And in China, there's been a series of debates over time. Not only within the communist movement, but a broader Chinese societal debate. What's the way forward? If you look at the Chinese and the Soviet experience in the 1980s, they are very different experiences. What the Chinese leadership understood quickly was that technological change was happening very rapidly. I remember reading the internal documents of the South Commission, which was chaired by Julius Nyerere. And the members who were on the commission from China were very, very interested in how these technology and science transfers took place. They understood that they were, let's use the old word, backward in science and technology that they needed to learn about computerization and new forms of producing things and so on. 

 

So in China, they understood: we better learn this stuff because we can’t feed our people in this way. Some people believe, let's advance the productive forces so that we can better transport resources. And that's a legitimate way to think about things. You know, you can't socialize poverty. That's what happened in Cambodia. But that is not a legitimate form of socialist construction, where you take power and then you just say, well, we're poor. So now let's just divide poverty among all households. That is not acceptable to me as a road. That's a romantic thing. Some intellectual living in an apartment with a computer can romanticize socializing poverty. But it's not acceptable. You cannot condemn people to illiteracy and starvation and say, everybody starves a little bit. That's not acceptable to me. So the question of advancing productive forces, it sounds harsh and maybe I don't agree with everything that has been done, but I understand the argument is real and inside China there is an enduring argument about how far you go. 

 

And you can see Hu Jintao, Xi Jinping, every moment there is recalibration. You know, now we are seeing inequality getting too high. So we need more attention paid to the poor. This is a debate, and you would have to be uninterested in the fact that the Chinese people are both thinkers and they are political, to ignore that. This is a kind of incipient racism. 

 

You're not interested in the fact that there is a debate in the Communist Party. It's a very large party. There's millions of people there and there are factions and groups and they debate with each other. Cheng Enfu, a scholar of the Chinese Academy of Social Science, wrote a brilliant piece identifying the different schools of thought in China: there are Maoists, there are neoliberals, there are even Jeffersonian liberals that he identifies, because there’s a debate. And the irony is that Chinese intellectuals are telling you we have debates. So I don't get it. Either there's no freedom of speech or these Chinese intellectuals are lying. Certainly you can say, we want to allow more extreme opinions in political debate. But you can’t say there’s no freedom of speech. 

 

So if somebody in the West says to me, well, you know, China, they're just a capitalist country. Well, you're entitled to an ill-informed opinion. But before you give that opinion, can you name two important debates that have taken place in Chinese society over the last three years? Do you know the names of five people in China who write about poverty?

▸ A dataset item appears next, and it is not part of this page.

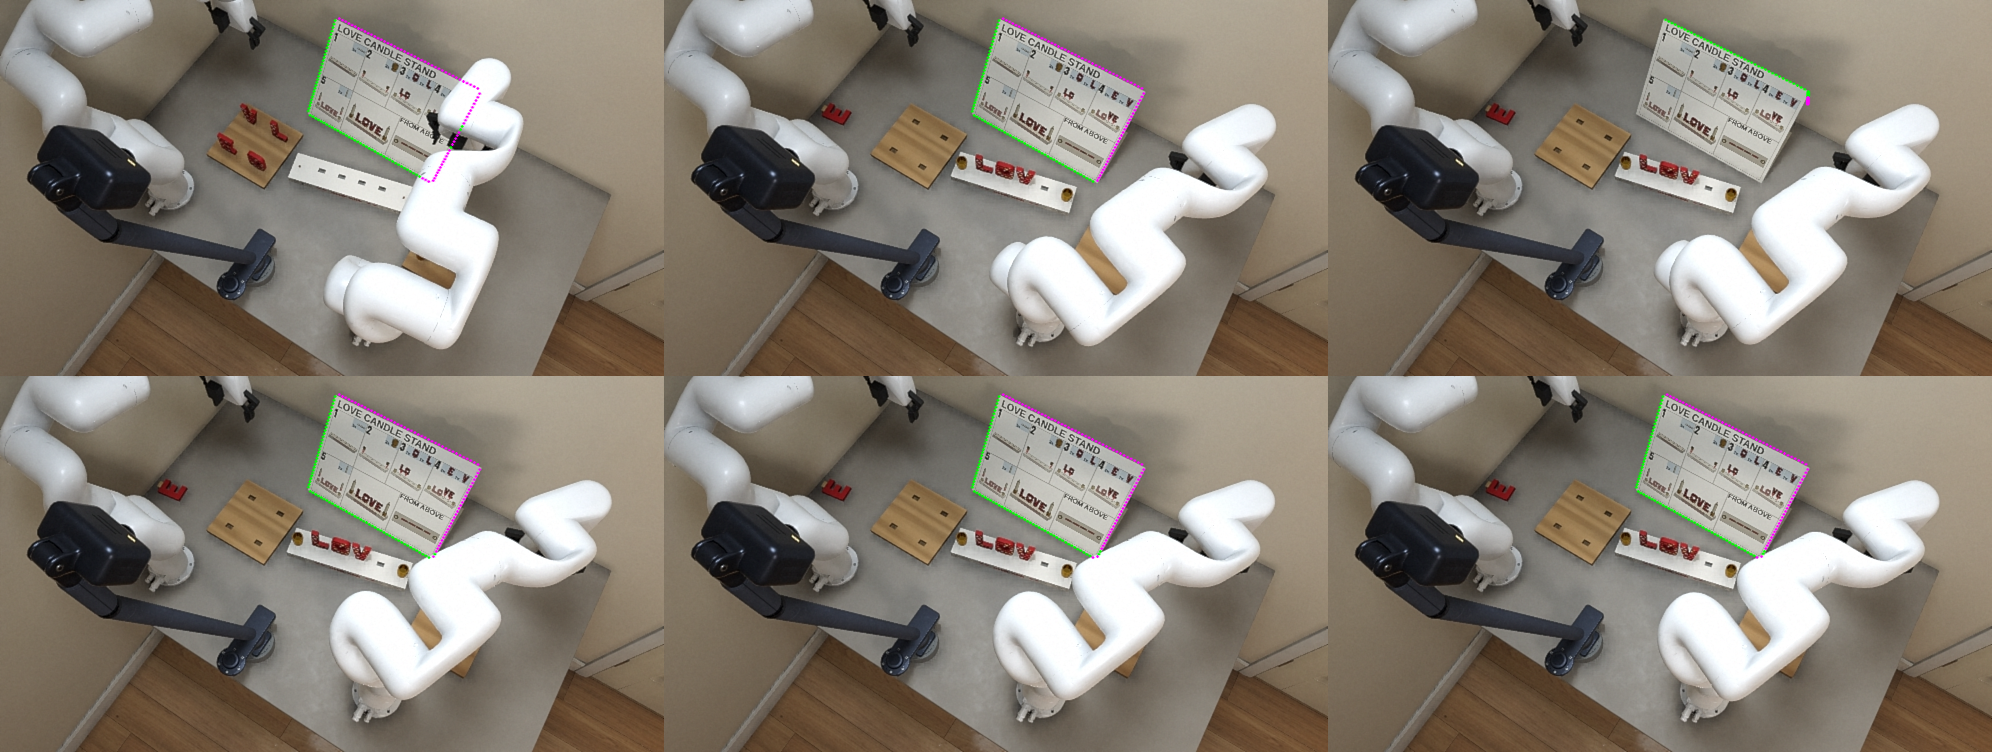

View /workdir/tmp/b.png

Do you know what kind of poverty schemes there are? And with regards to COVID-19, why has the Chinese reaction been so different? Both the state reaction and public action—socialism, it’s not about the state alone. It’s about neighborhood committees, organizations and civil associations. Why is their reaction so different? 

 

How is it that in one district, 440,000 people volunteered? In advanced industrial countries, people don’t know how to volunteer. You know, you get six people involving themselves with mutual aid. That's brilliant, beautiful. Sensitive people are out there feeding the homeless and so on. But four hundred and forty thousand people volunteered. In Kerala, four and a half million women out of 17 million are in a co-operative called Kudumbashree. They are out there feeding people, making masks and hand sanitizer. If you want to ask, what’s socialism in Kerala, what’s socialism in China: look at the quality of public action, the neighborhood committees, and volunteering. 

 

You may have seen the charming video of the Wuhan doctors standing in a line, taking off their masks, one by one, like ballet dancers. If you look carefully, each one of them had the Communist Party lapel on. They were all Communist Party members. The thing is that the party instructed the doctors and said, look, we prefer that you go there because you made a commitment to serve the people. If there are non-Party member doctors who want to be there, they can be there. But if they want to leave, we will substitute them with you because you’ve committed to serve the people. That's public action. The state didn't tell them to go there, this is the Communist Party. I know some people would say the Communist Party and the state are identical. It's not true. It's not identical. There are institutions in Chinese society which are outside the Communist Party. So let's look at it more realistically, not in this kind of stereotypical, everything is top down, there’s an emperor. There’s hundreds of years of stereotypes about China that eclipse even the anti-Communism.  

 

QIAO COLLECTIVE: What do you make of the charges, coming mostly from the West, that China is becoming an imperialist power? Specifically with regards to its Belt and Road Initiative, CPEC, and these other infrastructure and investment programs. Increasingly many progressives are accepting the assumption that these actions are predatory. What do you make of these allegations? And if it’s not a simple profit motive, what motive do you think China has in expanding its relationships particularly with countries in the Global South?  

 

VIJAY PRASHAD: So firstly, I think it's important to clarify what imperialism is. Because it's easy to use that word pejoratively, but what is imperialism? A very quick shorthand: imperialism would imply that your economic system is premised on using internationally extra-economic forces of one kind or the other to get your own companies advantages.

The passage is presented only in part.